I'll see...The short report after two sorties is two inglorious deaths :'(.  But it is fun getting into a sort of MP wargaming situation.  I'm sitting here now listening to our "CO" working out what missions to fly to try to win the battle

=CfC=Father Ted

Just for you Woof...

Just to recap, this campaign is an attempt to bring a bit of structure and a sense of consequences to MP missions.  Players are invited to register and state a preference for the side they want to fly.  Once that has all been hashed out, each side elects a leader.  The organisers work up some side-specific missions - photo recon, bombing, trench-mapping, and so on - and pass them on to the commanders.  These gents then use  their pilot-availability and pliot-preference (ie fighter or two-seater) spreadsheets to come up with a plan to try to achieve the objectives.

The basic rules are that if you die then that's it for the mission, and, once airborne, you should only use TS to talk to members of your own flight.  You can re-fly if you land alive on your own side of the lines, but planes are limited.

All three of the missions I flew were similar, so I'll just describe the middle one.

At the designated hour all Entente pilots assembled in the ready room (TS lobby) for roll-call and flight-designation.  Once we had been detailed off we made our way to our respective fields (TS channel).  I was in a flight of five N17s.  Three were supposed to go into enemy airspace on an aggressive patrol, whilst the other two were to maintain a presence over our own artillery positions.  I volunteered for the latter and pulled along a chap I'd flown the previous sortie with (name of Voodoo).  We quickly decided that having five of talking at cross-purposes would be counter-productive, so we sub-divided our comms still further into a two-ship and three-ship flight.

Out on the field the weather was grim - light snow and ten-tenths cloud at 1200m, with low horizontal visibility to boot.  Thankfully at least there was no lying snow, as that makes navigating much more difficult.  It was not a part of the front I'd been posted to before, so that was going to be hard anyway.  We all started up and went through pre-flight checks as we awaited the klaxon to signal take-off.

None too soon its raucous blare cut across the idling engines and we all powered up and took off in a careful echelon (no one wants to prang their kite, or someone else's, at this stage).  Once all safely aloft we formed up into a gaggle and climbed northwards towards the war.

Presently the three leading aircraft slid onto a different heading, leaving us defensive johnnies to our own devices.  Time was split between studying the map and peering over the side to see if I could work out where I was, keeping tabs on Voodoo, searching below for Hun two-seaters after our guns, and, mostly, checking six.

Suddenly a flare, and then another, popped into the gloom off to our north.  By straining my eyes I could just make out a shape next to them.  A plane?  No a balloon.  Hmmm...ours or theirs?  We consulted the maps more carefully, but were unable to work it out.  If ours,  then the Hun was about.
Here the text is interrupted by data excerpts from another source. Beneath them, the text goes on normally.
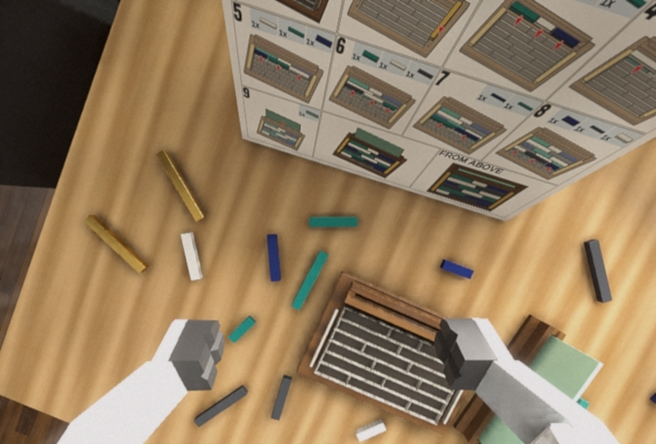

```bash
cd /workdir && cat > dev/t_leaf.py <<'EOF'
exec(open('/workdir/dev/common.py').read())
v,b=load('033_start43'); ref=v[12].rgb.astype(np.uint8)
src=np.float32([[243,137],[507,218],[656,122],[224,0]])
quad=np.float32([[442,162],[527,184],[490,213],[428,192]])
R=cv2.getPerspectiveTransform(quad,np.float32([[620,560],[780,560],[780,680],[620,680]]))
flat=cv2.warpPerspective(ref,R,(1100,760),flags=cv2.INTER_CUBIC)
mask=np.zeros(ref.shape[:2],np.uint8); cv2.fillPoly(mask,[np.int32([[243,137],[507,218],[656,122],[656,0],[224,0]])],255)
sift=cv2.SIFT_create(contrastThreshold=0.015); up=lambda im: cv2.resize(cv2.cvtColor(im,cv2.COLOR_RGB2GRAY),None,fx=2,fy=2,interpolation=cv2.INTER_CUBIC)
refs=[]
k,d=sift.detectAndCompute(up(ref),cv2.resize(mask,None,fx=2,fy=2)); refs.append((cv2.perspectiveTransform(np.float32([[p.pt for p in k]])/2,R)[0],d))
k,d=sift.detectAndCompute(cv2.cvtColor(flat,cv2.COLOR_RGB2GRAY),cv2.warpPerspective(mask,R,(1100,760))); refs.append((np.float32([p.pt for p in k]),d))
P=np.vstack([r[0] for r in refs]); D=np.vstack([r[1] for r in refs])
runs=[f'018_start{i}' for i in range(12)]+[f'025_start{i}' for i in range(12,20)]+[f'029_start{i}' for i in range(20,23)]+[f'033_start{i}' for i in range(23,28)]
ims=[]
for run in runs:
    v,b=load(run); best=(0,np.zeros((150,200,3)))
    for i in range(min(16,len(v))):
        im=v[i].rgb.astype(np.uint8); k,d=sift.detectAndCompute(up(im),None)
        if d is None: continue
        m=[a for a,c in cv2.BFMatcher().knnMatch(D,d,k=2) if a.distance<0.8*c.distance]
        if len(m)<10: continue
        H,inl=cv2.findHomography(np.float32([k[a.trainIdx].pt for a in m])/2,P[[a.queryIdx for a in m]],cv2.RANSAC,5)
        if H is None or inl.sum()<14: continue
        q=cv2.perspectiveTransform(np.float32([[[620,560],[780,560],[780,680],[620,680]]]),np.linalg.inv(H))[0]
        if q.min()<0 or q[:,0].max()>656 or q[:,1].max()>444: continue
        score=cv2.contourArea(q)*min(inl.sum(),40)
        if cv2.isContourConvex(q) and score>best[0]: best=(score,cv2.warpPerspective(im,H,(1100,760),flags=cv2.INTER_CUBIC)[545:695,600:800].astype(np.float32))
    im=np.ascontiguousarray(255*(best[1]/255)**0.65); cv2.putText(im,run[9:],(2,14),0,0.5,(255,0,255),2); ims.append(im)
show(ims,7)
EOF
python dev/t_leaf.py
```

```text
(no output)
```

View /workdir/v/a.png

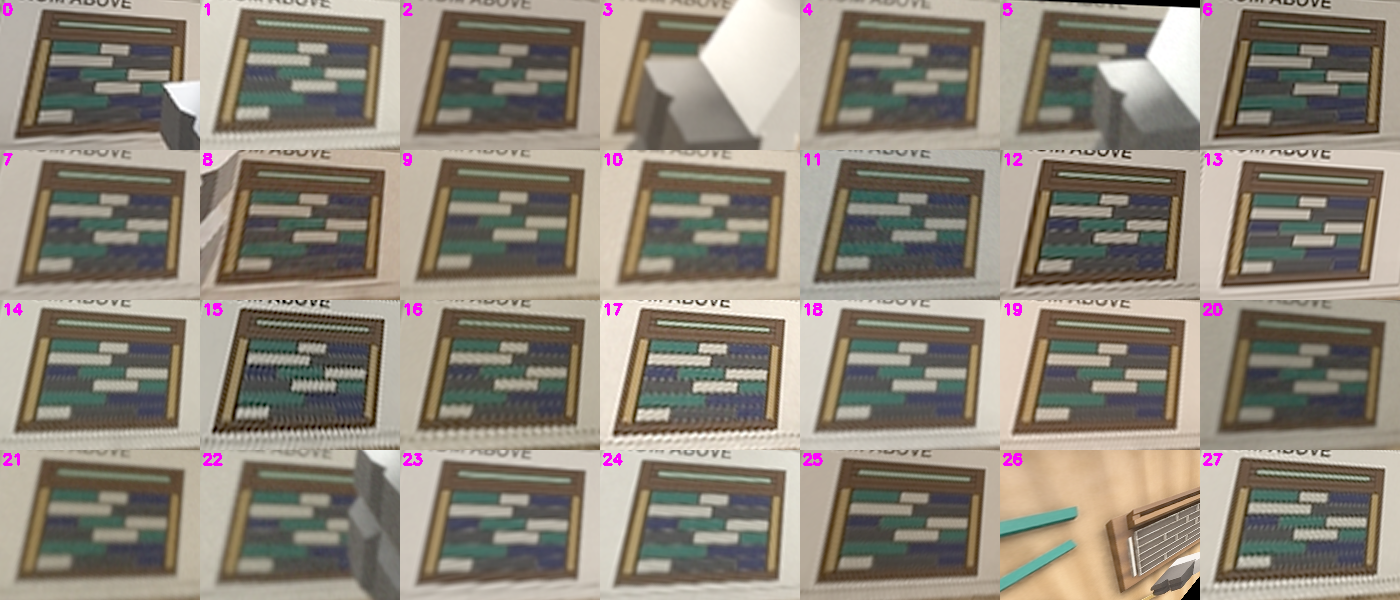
If theirs, then some of our chaps could need assistance [In RoF balloons shoot flares when enemy planes are nearby].  On balance we though it best to investigate and set out across the mud.

A flicker in the corner of my eye drew my gaze downwards and I made out one...two...three machines circling low over the trenches.  Voodoo had seen them too.  We thought they looked like Nieuports, possibly our erstwhile flight-mates.  Their behaviour was odd though: they seemed to be fighting an invisible foe, but there were no tracers.  However, I was uncomfortable spending so much time with my eyes on the ground and when I next looked they had vanished.

[On my second monitor I had TS up.  I glanced over and all three of those pilots had disappeared from their channel.  The convention is that when you die you go back up into the ready room channel, so TS was telling that all three had been killed in very short order - most chilling!]

As we neared the balloon another flare and Archie bursts - ahead of me Voodoo called out that it was Albatrosses attacking the balloon.  We tried to crank out more revs from our engines to hasten onwards.  A brief ball of orange flame and a rising pall of black smoke told us that we were too late.  Despite the crew's best efforts in winching it down, the Albies had caught the balloon and torched it.

Voodoo was still a bit ahead of me and announced that he could see a lone Albie low down, perhaps trying to finish off the crew.  He dived to attack and I tried to provide top cover and/or assistance.  More Archie alerted me to the Hun's two pals returning to the scene.  Inititally I though I was their target, but they turned on Voodoo and so I turned on them.  The fight was brief and bloody.  With odds of three to two neither of us  was able to pick a target without having someone on our tail.  Also we were quite literally outgunned.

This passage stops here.